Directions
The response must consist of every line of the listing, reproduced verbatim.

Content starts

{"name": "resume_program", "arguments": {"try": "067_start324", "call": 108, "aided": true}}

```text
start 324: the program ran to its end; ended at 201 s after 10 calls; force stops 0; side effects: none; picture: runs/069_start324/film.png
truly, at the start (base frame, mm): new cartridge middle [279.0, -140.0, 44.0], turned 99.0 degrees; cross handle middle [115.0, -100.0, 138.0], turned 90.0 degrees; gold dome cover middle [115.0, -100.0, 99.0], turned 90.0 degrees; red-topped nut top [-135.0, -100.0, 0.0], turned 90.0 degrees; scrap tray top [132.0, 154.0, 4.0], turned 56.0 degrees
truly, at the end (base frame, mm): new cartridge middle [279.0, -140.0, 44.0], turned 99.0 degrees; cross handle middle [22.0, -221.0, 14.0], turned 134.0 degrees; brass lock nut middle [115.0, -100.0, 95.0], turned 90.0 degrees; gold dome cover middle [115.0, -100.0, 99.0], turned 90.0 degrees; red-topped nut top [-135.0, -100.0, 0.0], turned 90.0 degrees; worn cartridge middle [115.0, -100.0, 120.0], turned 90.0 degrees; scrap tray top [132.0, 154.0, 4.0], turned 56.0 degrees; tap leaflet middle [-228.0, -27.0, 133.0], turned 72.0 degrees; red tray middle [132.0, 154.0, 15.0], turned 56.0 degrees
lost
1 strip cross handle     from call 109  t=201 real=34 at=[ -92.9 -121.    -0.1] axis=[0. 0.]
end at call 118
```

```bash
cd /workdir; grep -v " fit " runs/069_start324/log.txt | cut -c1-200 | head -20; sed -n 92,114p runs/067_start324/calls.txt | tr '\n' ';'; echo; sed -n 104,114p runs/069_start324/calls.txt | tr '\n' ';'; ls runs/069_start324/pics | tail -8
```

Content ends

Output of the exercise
{"name": "resume_program", "arguments": {"try": "067_start324", "call": 108, "aided": true}}

```text
start 324: the program ran to its end; ended at 201 s after 10 calls; force stops 0; side effects: none; picture: runs/069_start324/film.png
truly, at the start (base frame, mm): new cartridge middle [279.0, -140.0, 44.0], turned 99.0 degrees; cross handle middle [115.0, -100.0, 138.0], turned 90.0 degrees; gold dome cover middle [115.0, -100.0, 99.0], turned 90.0 degrees; red-topped nut top [-135.0, -100.0, 0.0], turned 90.0 degrees; scrap tray top [132.0, 154.0, 4.0], turned 56.0 degrees
truly, at the end (base frame, mm): new cartridge middle [279.0, -140.0, 44.0], turned 99.0 degrees; cross handle middle [22.0, -221.0, 14.0], turned 134.0 degrees; brass lock nut middle [115.0, -100.0, 95.0], turned 90.0 degrees; gold dome cover middle [115.0, -100.0, 99.0], turned 90.0 degrees; red-topped nut top [-135.0, -100.0, 0.0], turned 90.0 degrees; worn cartridge middle [115.0, -100.0, 120.0], turned 90.0 degrees; scrap tray top [132.0, 154.0, 4.0], turned 56.0 degrees; tap leaflet middle [-228.0, -27.0, 133.0], turned 72.0 degrees; red tray middle [132.0, 154.0, 15.0], turned 56.0 degrees
lost
1 strip cross handle     from call 109  t=201 real=34 at=[ -92.9 -121.    -0.1] axis=[0. 0.]
end at call 118
```

```bash
cd /workdir; grep -v " fit " runs/069_start324/log.txt | cut -c1-200 | head -20; sed -n 92,114p runs/067_start324/calls.txt | tr '\n' ';'; echo; sed -n 104,114p runs/069_start324/calls.txt | tr '\n' ';'; ls runs/069_start324/pics | tail -8
```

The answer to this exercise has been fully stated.